Oh, end-user programming. Your manifestations in society abound.

my juxtaposition on the ipad

Yeah, I’m a little late to the discussion. But as I’ve contemplated over past weeks the merits of the iPads form and function, trying to imagine what I’d do with it and what others might do with it, I keep coming back to the same problem: the iPad, nor the iPod or iPhone, support juxtaposition. That’s what all of this whining about multitasking is about. So many things we do on computers is compare, contrast, and cross-reference between applications, and yet that’s one of the major things the iPad cannot do.

I wish copy and paste were enough, but it’s not. It’s about writing an email about the news article you have open, or quickly checking the status on some build, or reading a dictionary definition online while you’re writing. You can’t do these things on single-task UIs, because the cost of leaving one app, opening another, and then returning to an app is at least 30 seconds. That, and everything you might want to juxtapose against has to be kept in your head for these 30 seconds. Good luck with that when you’re trying to think.
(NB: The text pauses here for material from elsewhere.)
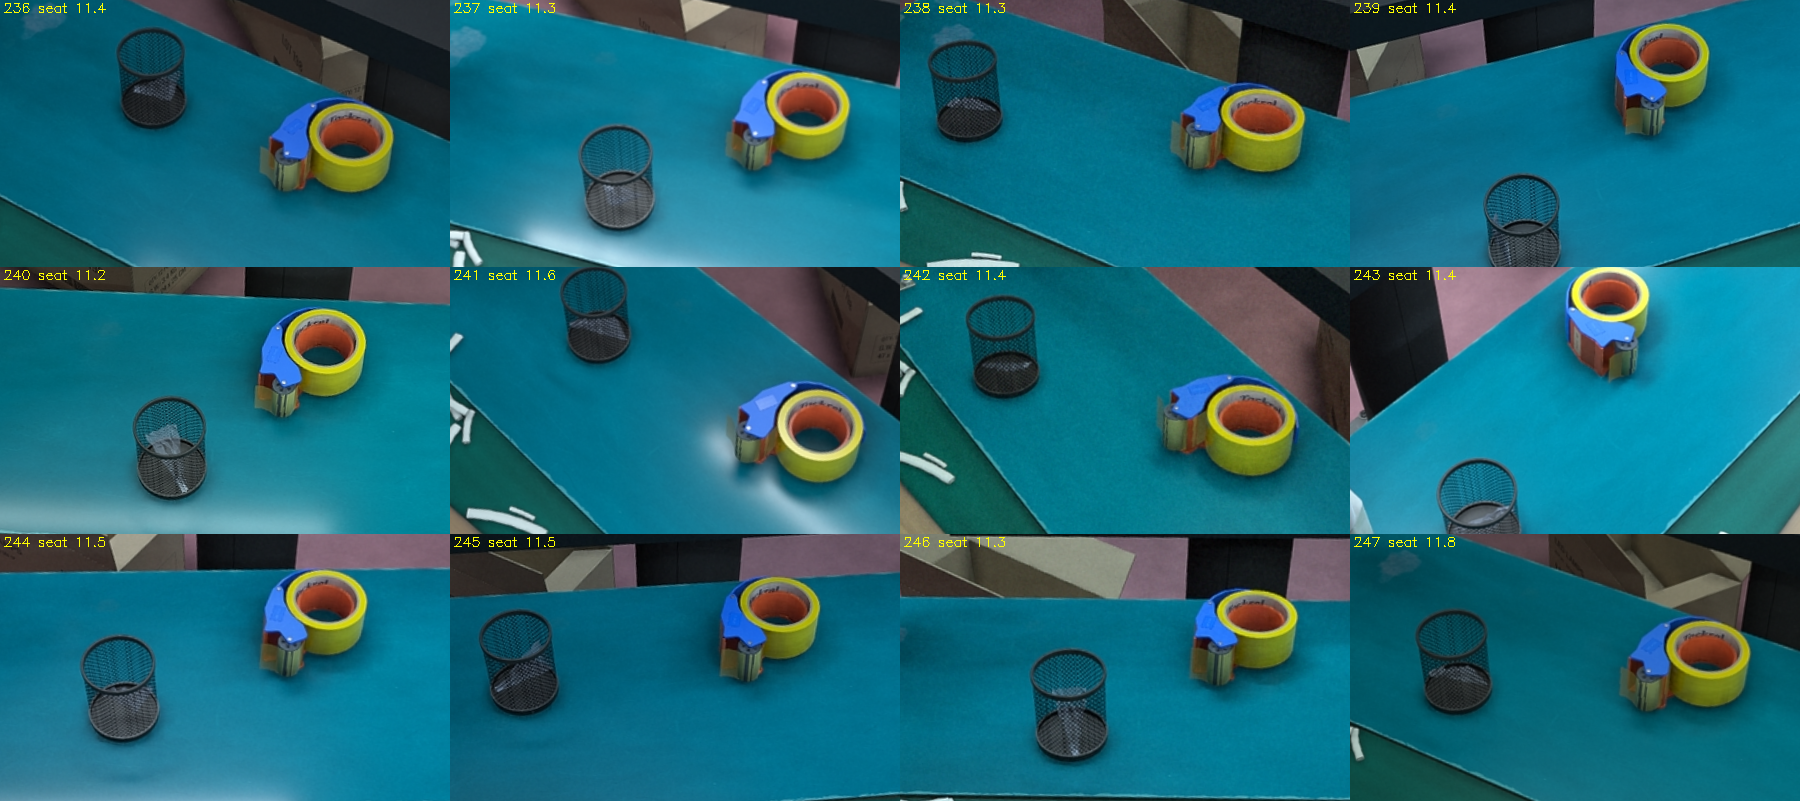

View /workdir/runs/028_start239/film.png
So maybe Apple decided the device wasn’t for thinking or creating. Maybe it’s just for consuming. But even consumption takes juxtaposition. I find myself on my iPhone all the time, wanting to read a Yelp review and see where a place is on the map at the same time.  Because this isn’t possible, the Yelp app tries to do maps well, and the Maps app will probably try to incorporate reviews, leading to substandard experiences in both apps. Or, another example was when I was doing my taxes online: I was referencing advice in forums about teacher deductions (which I found out I can’t take), while trying to decide how to answer a TurboTax question. On the iPad, I’d have to go back and forth between the two, memorizing all the numbers and exceptions in the forum post in order to act upon them in the tax software.

People are going to realize this soon, too, and Apple’s going to suffer for it. Either Apple is just waiting for the right time to support juxtaposition, or their designers just have no idea how people produce and consume information.